Selahattin Demirtas a été arrêté le 4 novembre 2016 par les forces de sécurité turques en même temps que 12 autres députés du HDP (Parti démocratique des peuples, pro-kurde) dont l’immunité parlementaire avait été levée. Le leader kurde a été député à l’Assemblée nationale de Turquie de 2007 à 2018, et candidat aux élections présidentielles de 2007 (où il avait obtenu 9,76 % des voix), ainsi qu’en 2018 alors qu’il était toujours en détention provisoire. Bien que privé de tous les moyens de faire campagne, Selahattin Demirtas avait tout de même réussi à obtenir 8,32 % des voix, en s’exprimant depuis sa cellule.

À l’issue d’une modification constitutionnelle en mai 2016, le leader kurde avait été l’objet de 31 enquêtes pénales distinctes permettant d’alimenter un imbroglio judiciaire sans fin, destiné à justifier son maintien en détention.

« But inavoué »

Dans son arrêt, la Cour européenne des droits de l’homme considère que l’emprisonnement de Selahattin Demirtas, notamment pendant les « deux campagnes critiques », celles du référendum du 16 avril 2017 et de l’élection présidentielle du 24 juin 2018, « poursuivait un but inavoué, à savoir celui d’étouffer le pluralisme et de limiter le libre jeu du débat politique, qui se trouve au cœur même de la notion de société démocratique ».

La Cour rejette également les accusations de la justice turque cherchant à faire passer certains discours politiques du leader kurde pour des justifications du terrorisme, à seule fin de prolonger son maintien en prison. On ne peut pas assimiler « le droit à la liberté d’expression au fait d’appartenir à une organisation terroriste armée, ou de fonder, ou de diriger une telle organisation, en l’absence de tout élément concernant un tel lien », indique la CEDH dans son arrêt.

Au final, la Cour juge que dans le maintien en détention de leader de kurde, la Turquie viole à la fois l’article sur la liberté d’expression de la Convention européenne des droits de l’homme, celui sur le droit à la liberté et à la sûreté, le droit de statuer sur la légalité de la détention dans des délais raisonnables, le droit à des élections libres, la limitation de l’usage des restrictions aux droits, et elle exige la remise en liberté immédiate de Selahattin Demirtas.

La répression continue

La Turquie va-t-elle exécuter cette décision de la justice européenne et libérer Demirtas ? Fayik Agizay rappelle que l’Allemagne qui assure actuellement pour 6 mois la présidence du Conseil de l’Europe, s’est fixée comme priorité de faire appliquer les décisions de la Cour européenne des droits de l’homme.

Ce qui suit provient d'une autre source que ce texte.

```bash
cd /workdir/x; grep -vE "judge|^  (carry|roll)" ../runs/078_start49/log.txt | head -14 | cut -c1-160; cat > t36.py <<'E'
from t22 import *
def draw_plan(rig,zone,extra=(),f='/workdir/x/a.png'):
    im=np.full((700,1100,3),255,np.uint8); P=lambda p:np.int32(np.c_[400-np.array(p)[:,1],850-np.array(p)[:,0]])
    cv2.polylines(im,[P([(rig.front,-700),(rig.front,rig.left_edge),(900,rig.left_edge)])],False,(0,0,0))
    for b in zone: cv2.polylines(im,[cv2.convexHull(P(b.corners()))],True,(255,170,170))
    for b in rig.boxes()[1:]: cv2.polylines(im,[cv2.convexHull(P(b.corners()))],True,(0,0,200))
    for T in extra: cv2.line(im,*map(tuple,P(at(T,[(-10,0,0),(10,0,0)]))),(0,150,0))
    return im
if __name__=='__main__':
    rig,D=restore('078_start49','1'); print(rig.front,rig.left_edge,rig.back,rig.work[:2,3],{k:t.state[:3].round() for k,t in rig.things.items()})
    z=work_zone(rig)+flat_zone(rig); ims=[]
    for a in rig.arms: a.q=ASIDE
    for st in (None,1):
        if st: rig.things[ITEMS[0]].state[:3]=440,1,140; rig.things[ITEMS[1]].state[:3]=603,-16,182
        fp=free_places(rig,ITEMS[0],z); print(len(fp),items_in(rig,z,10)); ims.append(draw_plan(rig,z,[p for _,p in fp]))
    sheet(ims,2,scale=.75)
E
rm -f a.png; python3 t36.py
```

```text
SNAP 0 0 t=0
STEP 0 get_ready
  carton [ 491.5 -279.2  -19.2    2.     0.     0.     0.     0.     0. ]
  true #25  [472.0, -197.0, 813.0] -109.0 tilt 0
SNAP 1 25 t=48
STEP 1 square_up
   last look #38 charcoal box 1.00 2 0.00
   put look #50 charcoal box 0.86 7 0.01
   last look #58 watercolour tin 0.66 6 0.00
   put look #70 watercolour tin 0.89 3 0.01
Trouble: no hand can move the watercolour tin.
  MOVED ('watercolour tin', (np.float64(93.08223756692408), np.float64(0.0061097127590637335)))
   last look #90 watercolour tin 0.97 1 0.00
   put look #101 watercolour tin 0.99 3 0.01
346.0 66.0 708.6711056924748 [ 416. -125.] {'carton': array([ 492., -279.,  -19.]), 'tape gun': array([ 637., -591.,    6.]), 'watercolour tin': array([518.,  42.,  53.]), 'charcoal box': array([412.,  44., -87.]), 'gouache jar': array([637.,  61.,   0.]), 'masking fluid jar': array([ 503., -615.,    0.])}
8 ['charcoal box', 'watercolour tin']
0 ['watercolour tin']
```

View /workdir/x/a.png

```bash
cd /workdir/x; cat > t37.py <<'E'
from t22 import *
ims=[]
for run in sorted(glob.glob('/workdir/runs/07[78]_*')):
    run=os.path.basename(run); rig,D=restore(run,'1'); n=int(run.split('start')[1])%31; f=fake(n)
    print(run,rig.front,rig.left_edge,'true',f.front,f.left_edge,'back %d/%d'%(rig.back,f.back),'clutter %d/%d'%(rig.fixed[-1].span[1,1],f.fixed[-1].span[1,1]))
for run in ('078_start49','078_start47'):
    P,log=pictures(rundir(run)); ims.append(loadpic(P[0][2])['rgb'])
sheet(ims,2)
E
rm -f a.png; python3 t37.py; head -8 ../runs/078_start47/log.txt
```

Si la Turquie ne respectait pas cette décision, le Conseil des ministres du Conseil de l’Europe serait saisi. « Il est très important que la justice turque libère Selahattin Demirtas, à la fois pour que la démocratie avance en Turquie et que l’on respecte les droits de l’opposition. Mais c’est aussi important pour qu’on puisse avancer vers une solution de la question kurde », estime le représentant du HDP. La décision de la Cour européenne des droits de l’homme constitue également un point d’appui pour la libération de tous les autres prisonniers politiques en Turquie, ajoute Fayik Agizay, dans un contexte ou la répression contre l’opposition par le régime d’Erdogan s’accentue. Ce mardi, une autre grande figure de l’opposition kurde, Leyla Guven, a été arrêtée à Diyarbakir. Elle vient d’être condamnée à 22 ans de prison.